One of the other criticisms made of the summit had to do with its length: it may well be considered the shortest summit ever. Some have estimated it lasted around three hours. Most of the Arab leaders who attended didn’t spend the night in Baghdad – they were there for a few hours, then flew back to their own countries. The Emir of Kuwait, whose visit was so celebrated by the Iraqis because he was the highest ranking representative from a Gulf country to attend, didn’t attend the summit’s concluding session.
Indeed for many outside observers, the summit was best seen as a kind of “meet and greet”, an introductory party where leaders of the old Arab world got to meet leaders of the new Arab world, post-Arab Spring.
And it is true that the impact of the Arab Spring could be felt at the summit. The Arab people seemed to be more present at this summit, even if it was metaphorically rather than literally. This is unusual in a region where rulers inherit their jobs and a tribal mentality prevails. Also, unlike at past summits, there was no exchange of accusations, overblown rhetoric or maddening statements such as those that former Libyan leader, Muammar Gaddafi, used to like to make.

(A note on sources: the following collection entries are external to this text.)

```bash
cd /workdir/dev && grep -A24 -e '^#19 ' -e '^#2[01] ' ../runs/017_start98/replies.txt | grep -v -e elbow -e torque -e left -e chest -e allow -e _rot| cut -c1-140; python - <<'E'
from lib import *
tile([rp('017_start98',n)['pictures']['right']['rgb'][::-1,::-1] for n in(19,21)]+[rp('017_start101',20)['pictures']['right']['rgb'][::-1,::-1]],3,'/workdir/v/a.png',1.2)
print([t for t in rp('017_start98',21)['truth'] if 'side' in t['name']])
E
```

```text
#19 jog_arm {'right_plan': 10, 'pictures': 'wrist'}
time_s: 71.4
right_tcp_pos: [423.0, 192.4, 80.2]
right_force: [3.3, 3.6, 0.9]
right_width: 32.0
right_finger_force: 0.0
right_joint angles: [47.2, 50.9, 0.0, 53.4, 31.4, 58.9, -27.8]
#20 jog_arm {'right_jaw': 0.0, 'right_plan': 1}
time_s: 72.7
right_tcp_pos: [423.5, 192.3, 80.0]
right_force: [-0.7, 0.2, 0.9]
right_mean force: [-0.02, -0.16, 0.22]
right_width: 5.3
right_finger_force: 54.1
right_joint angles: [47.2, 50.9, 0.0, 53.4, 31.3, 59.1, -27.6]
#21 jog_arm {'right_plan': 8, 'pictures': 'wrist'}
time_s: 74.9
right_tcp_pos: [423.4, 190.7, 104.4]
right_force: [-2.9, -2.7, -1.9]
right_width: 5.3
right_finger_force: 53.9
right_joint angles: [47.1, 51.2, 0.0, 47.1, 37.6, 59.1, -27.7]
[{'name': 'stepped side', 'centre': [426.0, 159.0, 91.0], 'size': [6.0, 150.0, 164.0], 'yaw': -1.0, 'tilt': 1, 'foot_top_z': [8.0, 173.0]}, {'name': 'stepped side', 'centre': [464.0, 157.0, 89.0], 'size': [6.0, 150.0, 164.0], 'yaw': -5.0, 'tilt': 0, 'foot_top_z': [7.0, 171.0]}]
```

The summit was not without its in-jokes either. Or rather, its ironies. As some wits were quick to note, two of the most important meetings were held in one of Saddam Hussein’s former palaces – which also happens to be the palace where the Iraqi dictator had previously planned his invasion of neighbouring Kuwait: the invasion that would eventually isolate Iraq from its Arab neighbours and the world.